L’AQUILA – Si è concluso con un mini-sconto il ricorso della società calcistica aquilana Oratoriana, che disputa la Prima categoria, contro la squalifica del suo calciatore Francesco Tartaglia, espulso per aver reagito con un pugno alla provocazione di un calciatore del Capistrello che gli ha dato del “terremotato” nel match del 14 novembre scorso, sospeso al 47’ st sul 3-2 per i marsicani.
Le cinque giornate di squalifica sono diventate quattro, i 300 euro di multa sono scesi a 200. Ma, questo il dato importante, almeno ufficialmente lo sconto non c’è stato per il particolare della provocazione sul sisma del 6 aprile 2009.
“Il giudice sportivo – spiega il direttore tecnico Giancarlo Vitaliani – aveva sentito parlare dell’episodio, anche per via degli articoli di giornale, ma sulla decisione fa fede solo il referto dell’arbitro, che tra l’altro era uno esperto, e lì non c’era scritto nulla”.
Viceversa lo sconto sarebbe potuto essere maggiore ma, come spiegato sia dai fischietti che dal giudice sportivo Giovanni Lely, se il particolare della provocazione non è menzionato nel referto c’è poco da fare.
Alla fine non è stato fatto il ricorso sull’omologazione del risultato finale della partita, finita 3-2 per i marsicani. “È stata una scelta del presidente”, spiega brevemente Vitaliani, che ci tiene a un chiarimento: “Non vorrei che si pensasse che l’Oratoriana va in giro per i campi a fare casino.
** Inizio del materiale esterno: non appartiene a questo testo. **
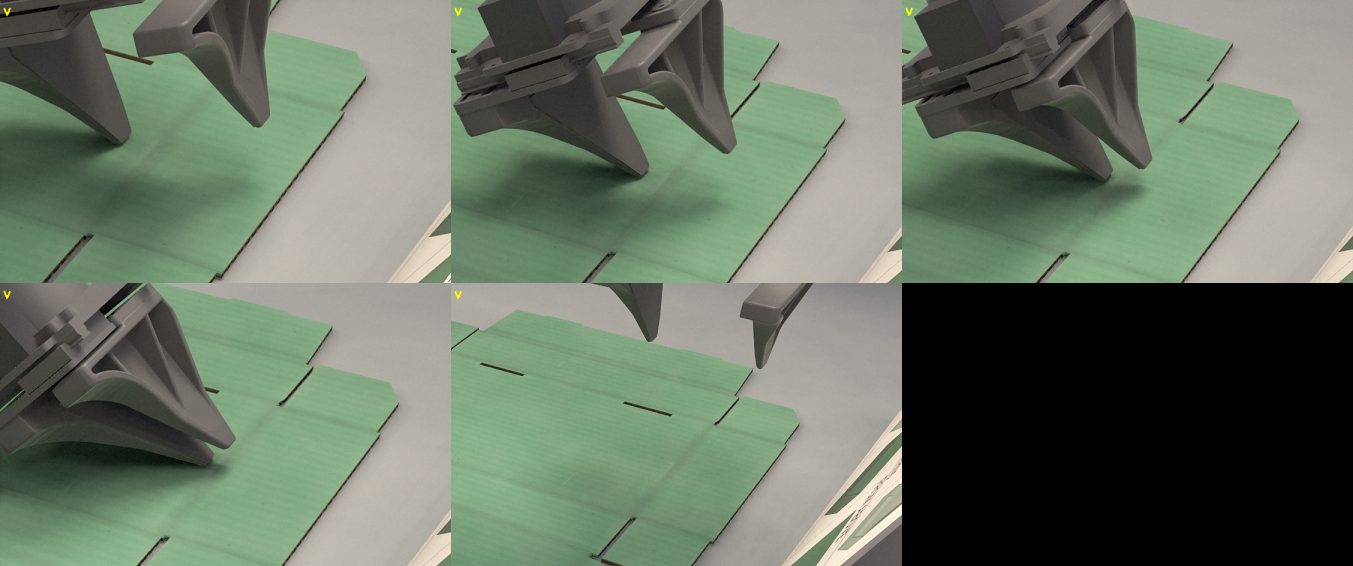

A Capistrello – ricorda – il parapiglia è scoppiato per colpa di un giocatore e quattro persone sugli spalti”.
“Ora che ci siamo passati – conclude – abbiamo capito che una provocazione, anche sul terremoto, non giustifica che si spacchi la faccia a un avversario. Però un conto è dirlo al telefono con calma, un conto pensarci a caldo, con qualcuno che te lo urla in faccia”.
L’avvocato aquilano Fabrizio Fiaschetti, che si occupava del ricorso per il caso-Tartaglia, ha denunciato su AbruzzoWeb questo episodio di calcio sleale come punta dell’iceberg di una vera e propria tendenza: quella dell’insulto subdolo al calciatore aquilano allo scopo di farlo reagire. Denuncia che ha trovato riscontro nelle testimonianza di alcuni calciatori anche di categoria superiore.
Su queste provocazioni sia il Comitato abruzzese della Lega nazionale dilettanti (Lnd), per bocca del presidente, Daniele Ortolano, sia l’Associazione italiana arbitri (Aia), con il presidente abruzzese, Pasquale Rodomonti, hanno promesso di tenere gli occhi aperti, a patto però che i calciatori aquilani si sforzino di non reagire in modo violento alle provocazioni in ogni caso. (alb.or.)